二人づつの不寝番であったが、何とも言えない不気味な雰囲気で、階下に降りて行く気になれず、二階だけで見守る事とした。
建物の開口部はガラスが吹き飛んで窓枠も無く、大きくパックリ開いて、其処から見渡す光景は、正しく地獄絵図そのものであった。
見渡す限りの広さに展開する情景は、至る所に火の手が見られ、また点々と赤や青・緑・黄色と云った、全くこの世のものと思えない、数多くの霊魂が彷徨って居るような、幽鬼迫る光景であった。
3、8月8日の出来事
一時間の不寝番を終わり後任に引継ぎ就寝、「起床」の声に飛び起き、原爆投下後の三日目の朝を迎えた、「今日は昨日と違って、凄い処だから覚悟しろ。」と戦隊長に言われ現地に向かった。
①其処は天神町(現在の広島地図には見当らない。)その当時はそう云ったが、現在の平和記念公園内ではなかったかと思う。其処では原爆投下時に、市内の女学生徒約六百名が勤労奉仕の為、集合していたところを、原爆によって全滅したそうだ。
遺体を葬る際に気が付いた事は、その地域は現場の残骸から推定して、お寺か何か大きな木造建築物の多い処であった様で、建物の柱と覚しき太い角材が各所に残っていた。
②六百名の生徒が全滅したとの事、其処には至る所に遺体があり、その総てが目は大きく飛び出さんばかりに見開き、体は赤く焼け爛れ、ブクブクに腫れ上がっていて、とても手で触れられる状態ではなく、我々は遺体収容に長い竹竿を用いて、遺体の上部と下部に差し入れ、遺体を転がし担架に乗せるといった方法で収容した。
③一個分隊6・7名が竹竿で遺体を担架に収容する者、担架を担ぐ者、遺体を茶毘に付す為の準備をする者と、役割を交替で行った。

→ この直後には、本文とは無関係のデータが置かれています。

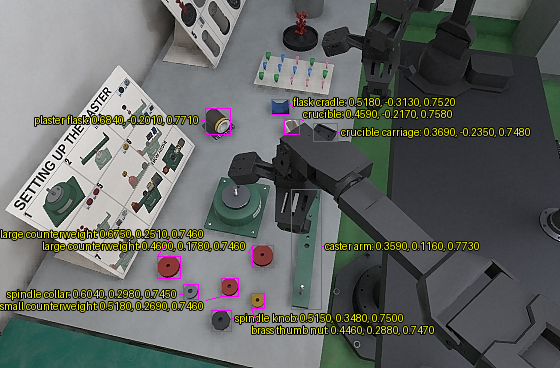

何故交替で行なったかと言うと、担架の前を担ぐ者には、凄まじい遺体は見えぬが、後を担ぐ者には、歩く度に担架の揺れで、遺体の目・鼻・口から、体液が滲み出ると云った、正面に目も当てられない状態で、顔を背けながらの作業であったからである。
④遺体を収容するなかで、女性の先生らしい人を担架に乗せようとした時、腹が裂けて内臓が飛び出し、地面一杯に拡がるといった事があった。
また、原爆で圧し潰された防空壕から、三人の女学生の頭だけが出ている現場に出会い、引き出す訳にもいかず、周りを掘り越こして収容する事とし、掘っていると、その内の一人の頭が、首の所からコロリと転がり落ちた。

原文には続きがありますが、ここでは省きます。